„Das Einzige, das alte Wunden heilt, ist deine eigene Aufmerksamkeit."
Besonders die Kindheit prägt, wie wir mit Situationen umgehen. Das „innere Kind" steht für alles, was wir damals erlebt haben — die schönen Momente wie auch die Verletzungen, die noch in uns wirken.
Wir kommen mit großem Potenzial auf die Welt — neugierig, unschuldig, unbefangen. Durch Erziehung und Umwelt passt sich dieses Potenzial an. Denkweisen und Ängste werden übernommen; nur ein Bruchteil unseres Potenzials wird gelebt. Schon früh bilden wir Glaubenssätze und Muster aus — das nennt man Konditionierung, wie ein aufgespieltes Computerprogramm.

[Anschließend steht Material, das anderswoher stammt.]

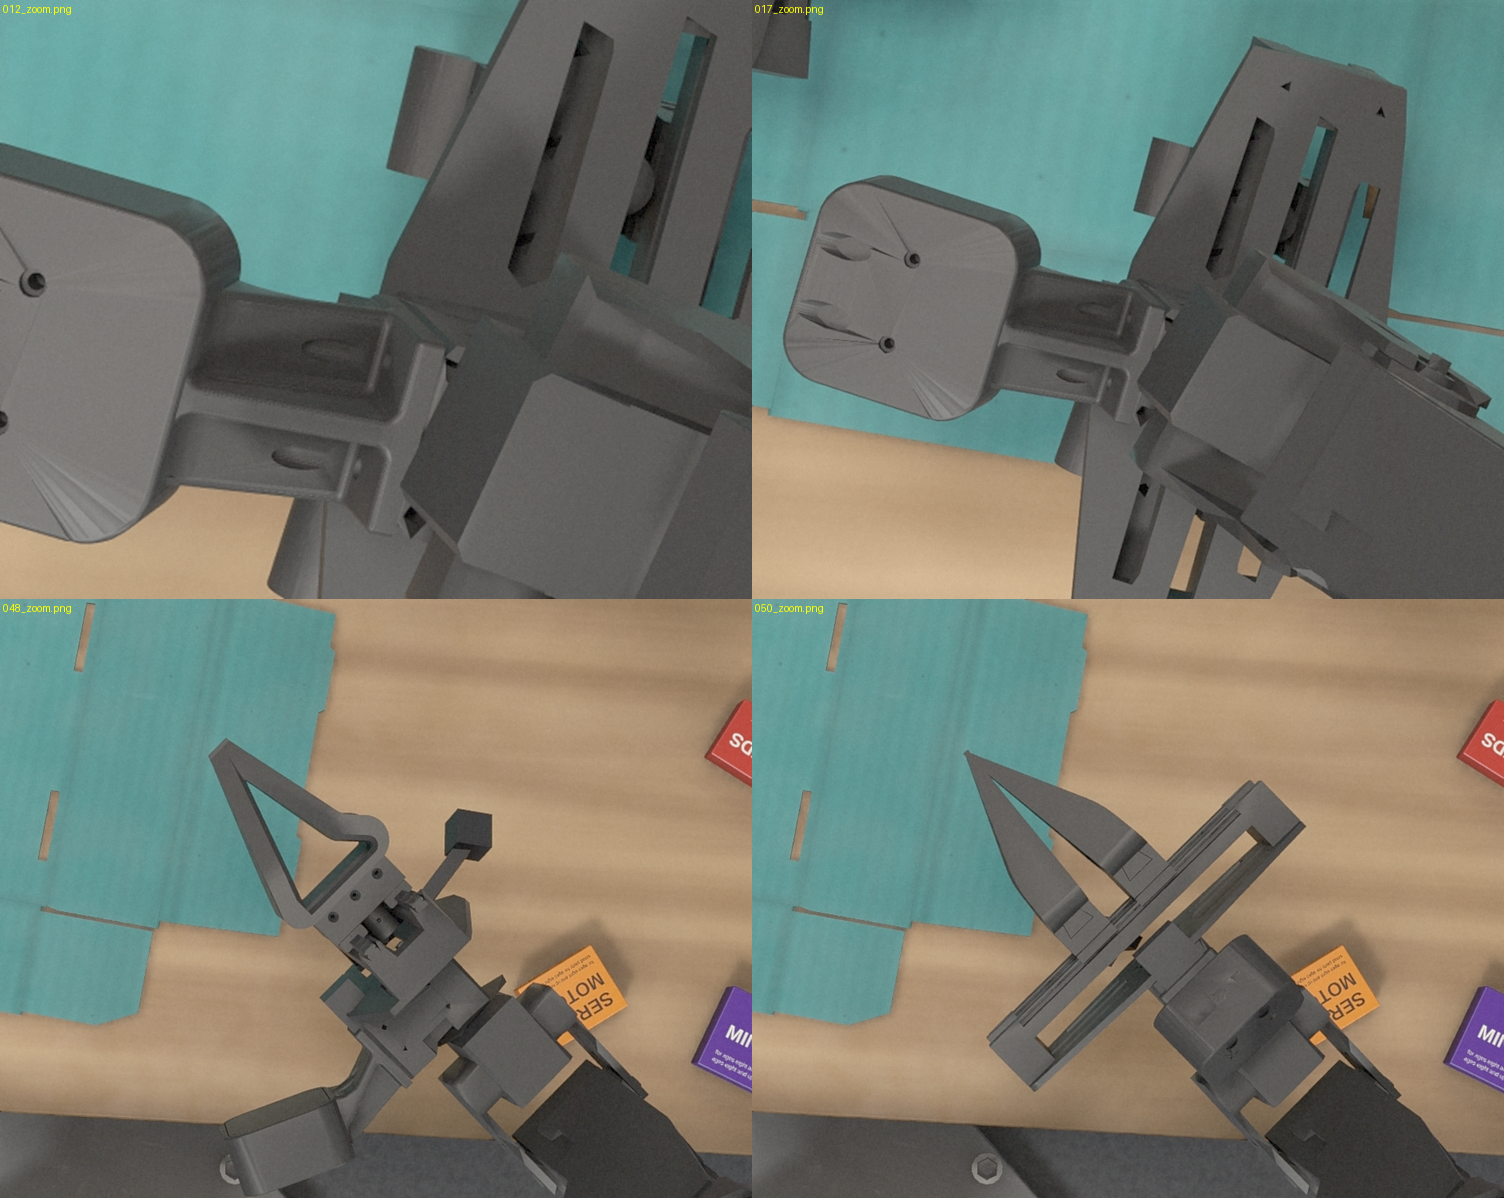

Häufige Beispiele: „Ich brauche Aufmerksamkeit.", „Liebe gibt es nicht umsonst.", „Ich bin nicht gut genug." — oft tief in frühen Kindheitserfahrungen verankert.
Welche Strategien hast du als Kind (und vielleicht bis heute) gewählt, um Aufmerksamkeit & Liebe zu bekommen? Markiere, was zu dir passt — deine kann auch ganz anders aussehen.
Führe dir vor Augen, welche Erlebnisse dich geprägt haben — von der Geburt bis heute. Am besten zeichnest du dafür auf einem großen Blatt eine Zeitachse (waagrecht) und eine Gefühlsachse (senkrecht: oben „glücklich, geliebt, im Flow", unten „unglücklich, einsam, verlassen") und trägst Ereignisse ein (z. B. Geburt Geschwister, Trennung Eltern, erste Liebe, Traumjob …).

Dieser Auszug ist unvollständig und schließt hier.